George Orwell’s failure, Raskin says, was “his failure to become a rebel…. He, unlike Kipling, knows that the empire is ‘despotism with theft,’ but he does not commit his life to toppling the despot from the throne.” Those of us who have not committed our lives to toppling despots from the throne, despite all we know of despotism, may feel a bit defensive about the smaller things to which we have committed ourselves. Thinking back on how I’ve spent the decades since first reading The Mythology of Imperialism, I can see it’s all too possible to tell a sad story of institutionalization. In this not unfamiliar telling, the political energies of the 1960s would have gotten channeled into universities and other existing institutions which, for all their lofty humanistic and humanitarian aspirations, are not in the despot-toppling business, and certainly not in the business of toppling themselves. Still, there are other stories to tell. What initially turned me on in this book was the sweet prospect of putting together political commitment with the life of the mind. Rereading it now makes me feel that this prospect is still very much alive. Commenting on Heart of Darkness, Raskin finds the discovery “that behind your affluence lies another man’s poverty, that behind your ease lies another man’s exploitation, that behind your life lies another man’s death, that your fate is inextricably connected with the fate of millions of Black men and women whose existence you had denied.” Thanks to the timely reissue of Jonah Raskin’s classic, many new readers will be encouraged to make this discovery, and discoveries like it.

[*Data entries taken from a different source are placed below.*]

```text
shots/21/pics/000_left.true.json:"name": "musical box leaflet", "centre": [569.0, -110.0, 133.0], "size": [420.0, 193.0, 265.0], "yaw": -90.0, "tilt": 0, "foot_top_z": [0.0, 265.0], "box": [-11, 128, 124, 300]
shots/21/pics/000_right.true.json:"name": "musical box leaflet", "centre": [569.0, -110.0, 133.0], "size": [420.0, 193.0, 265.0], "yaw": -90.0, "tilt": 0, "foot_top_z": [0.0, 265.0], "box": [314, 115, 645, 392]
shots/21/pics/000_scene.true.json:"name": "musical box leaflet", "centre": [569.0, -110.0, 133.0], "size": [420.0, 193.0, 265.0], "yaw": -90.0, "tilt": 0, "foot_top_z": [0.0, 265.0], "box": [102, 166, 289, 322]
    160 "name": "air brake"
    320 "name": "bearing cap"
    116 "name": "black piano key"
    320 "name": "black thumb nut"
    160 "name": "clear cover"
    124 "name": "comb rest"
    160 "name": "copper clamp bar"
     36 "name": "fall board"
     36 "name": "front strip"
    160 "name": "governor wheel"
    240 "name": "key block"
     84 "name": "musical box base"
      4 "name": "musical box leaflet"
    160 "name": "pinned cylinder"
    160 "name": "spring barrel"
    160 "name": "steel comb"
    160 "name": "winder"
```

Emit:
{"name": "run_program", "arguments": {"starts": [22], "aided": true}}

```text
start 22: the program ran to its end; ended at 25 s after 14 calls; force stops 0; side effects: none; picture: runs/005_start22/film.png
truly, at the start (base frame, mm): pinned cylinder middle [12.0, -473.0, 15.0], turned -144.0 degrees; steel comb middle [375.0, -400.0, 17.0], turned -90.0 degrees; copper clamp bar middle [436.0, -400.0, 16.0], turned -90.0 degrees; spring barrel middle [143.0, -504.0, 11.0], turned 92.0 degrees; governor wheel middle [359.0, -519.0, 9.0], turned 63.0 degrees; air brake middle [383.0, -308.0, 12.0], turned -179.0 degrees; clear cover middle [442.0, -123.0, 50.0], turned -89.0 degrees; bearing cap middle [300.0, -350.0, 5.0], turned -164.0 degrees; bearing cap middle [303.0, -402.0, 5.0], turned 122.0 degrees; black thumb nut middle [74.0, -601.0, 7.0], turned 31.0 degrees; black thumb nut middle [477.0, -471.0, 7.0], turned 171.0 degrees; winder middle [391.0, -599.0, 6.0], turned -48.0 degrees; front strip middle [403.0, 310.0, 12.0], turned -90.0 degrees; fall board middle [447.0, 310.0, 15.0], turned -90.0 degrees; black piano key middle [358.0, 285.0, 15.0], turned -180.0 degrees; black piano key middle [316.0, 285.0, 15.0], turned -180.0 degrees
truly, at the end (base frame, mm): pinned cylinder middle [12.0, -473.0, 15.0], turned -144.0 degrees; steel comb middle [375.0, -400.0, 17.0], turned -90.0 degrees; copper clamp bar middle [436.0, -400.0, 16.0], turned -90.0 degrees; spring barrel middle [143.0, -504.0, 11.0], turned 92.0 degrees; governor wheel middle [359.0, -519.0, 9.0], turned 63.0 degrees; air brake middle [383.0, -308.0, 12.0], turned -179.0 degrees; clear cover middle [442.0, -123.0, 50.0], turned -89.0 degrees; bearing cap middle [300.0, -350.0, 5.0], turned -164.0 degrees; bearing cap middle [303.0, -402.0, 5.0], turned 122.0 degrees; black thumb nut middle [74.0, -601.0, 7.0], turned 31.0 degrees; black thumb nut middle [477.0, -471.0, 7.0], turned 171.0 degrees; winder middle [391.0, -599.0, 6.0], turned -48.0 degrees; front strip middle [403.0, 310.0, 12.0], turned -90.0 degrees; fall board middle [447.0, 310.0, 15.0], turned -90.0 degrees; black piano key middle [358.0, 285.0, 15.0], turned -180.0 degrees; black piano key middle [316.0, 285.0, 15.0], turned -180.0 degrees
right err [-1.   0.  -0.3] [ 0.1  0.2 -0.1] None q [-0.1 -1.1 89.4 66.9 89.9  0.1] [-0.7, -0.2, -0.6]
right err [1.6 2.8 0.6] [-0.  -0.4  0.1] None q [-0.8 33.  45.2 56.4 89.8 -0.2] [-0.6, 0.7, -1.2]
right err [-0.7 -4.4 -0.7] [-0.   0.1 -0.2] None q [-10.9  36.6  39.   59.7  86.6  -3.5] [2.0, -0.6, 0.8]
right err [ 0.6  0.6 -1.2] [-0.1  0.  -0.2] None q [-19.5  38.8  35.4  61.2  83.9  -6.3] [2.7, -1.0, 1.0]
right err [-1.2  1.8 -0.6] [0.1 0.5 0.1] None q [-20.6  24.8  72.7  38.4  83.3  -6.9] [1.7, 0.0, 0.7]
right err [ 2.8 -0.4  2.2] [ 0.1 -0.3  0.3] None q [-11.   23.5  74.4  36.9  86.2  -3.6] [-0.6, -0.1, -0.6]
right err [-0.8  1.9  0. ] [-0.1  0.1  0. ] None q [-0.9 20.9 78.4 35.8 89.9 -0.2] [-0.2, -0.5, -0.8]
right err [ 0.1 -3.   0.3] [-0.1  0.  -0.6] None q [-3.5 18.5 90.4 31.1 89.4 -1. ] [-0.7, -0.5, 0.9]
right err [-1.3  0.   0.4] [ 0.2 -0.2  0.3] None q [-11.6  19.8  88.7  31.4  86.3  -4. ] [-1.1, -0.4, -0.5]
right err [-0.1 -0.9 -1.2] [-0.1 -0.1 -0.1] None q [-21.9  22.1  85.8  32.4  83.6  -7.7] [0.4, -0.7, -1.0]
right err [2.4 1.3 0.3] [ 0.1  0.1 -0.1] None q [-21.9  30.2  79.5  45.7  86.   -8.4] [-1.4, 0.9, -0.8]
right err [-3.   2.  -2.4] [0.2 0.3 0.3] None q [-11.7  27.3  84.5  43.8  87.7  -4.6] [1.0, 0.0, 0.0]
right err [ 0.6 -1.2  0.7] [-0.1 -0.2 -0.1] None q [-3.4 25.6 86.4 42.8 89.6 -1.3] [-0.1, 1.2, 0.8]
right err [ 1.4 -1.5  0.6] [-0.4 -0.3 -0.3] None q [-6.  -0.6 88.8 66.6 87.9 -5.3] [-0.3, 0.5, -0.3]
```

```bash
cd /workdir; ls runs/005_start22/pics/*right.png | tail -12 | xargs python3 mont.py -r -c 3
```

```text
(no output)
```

Many of us students seemed to be leading more or less schizophrenic lives, marching for civil rights or against the war in Vietnam one day and the rest of the time dutifully soaking up the books and ideas we were presented with, more or less in the form in which they were presented. I for one had not yet imagined that there might be some connection between the world of books and ideas, on the one hand, and on the other, the scorching passion my friends and I felt about America’s various military aggressions and its support for the world’s petty tyrants and human rights abusers. Without Jonah Raskin’s help, I don’t know when or if the possibility of such a connection might have hit home—when or if I would imagine that it was possible not just to become an academic (which already seemed a bit of a stretch) but to become that more glorious thing I had read about in Saul Bellow, an intellectual.
Raskin himself urged his readers to aim higher. In his introduction he describes the book as “a weapon for the revolution.” On the last page he suggests that the goal is “to be a writer and a political and cultural revolutionary.” What I took from him was a target somewhat more modest, but only somewhat. To be an intellectual, as I understand it, means to live the life of the mind as fully as possible in your own historical moment, and in relation to that moment. It means that when you think, you are not just thinking about certain concepts or problems or authors, you are also trying to satisfy the most urgent ethical and political demands your own historical moment makes upon you. Which means that while you’re reading and thinking, you also have to be listening carefully to your time. For Raskin, there was no doubt about what the demands of our time were. The word for our moment was imperialism. “I decided to write about imperialism,” he declares, “because it is the total reality of our time.” Our responsibility was to reconsider everything we knew, or thought we knew, in the light of that reality.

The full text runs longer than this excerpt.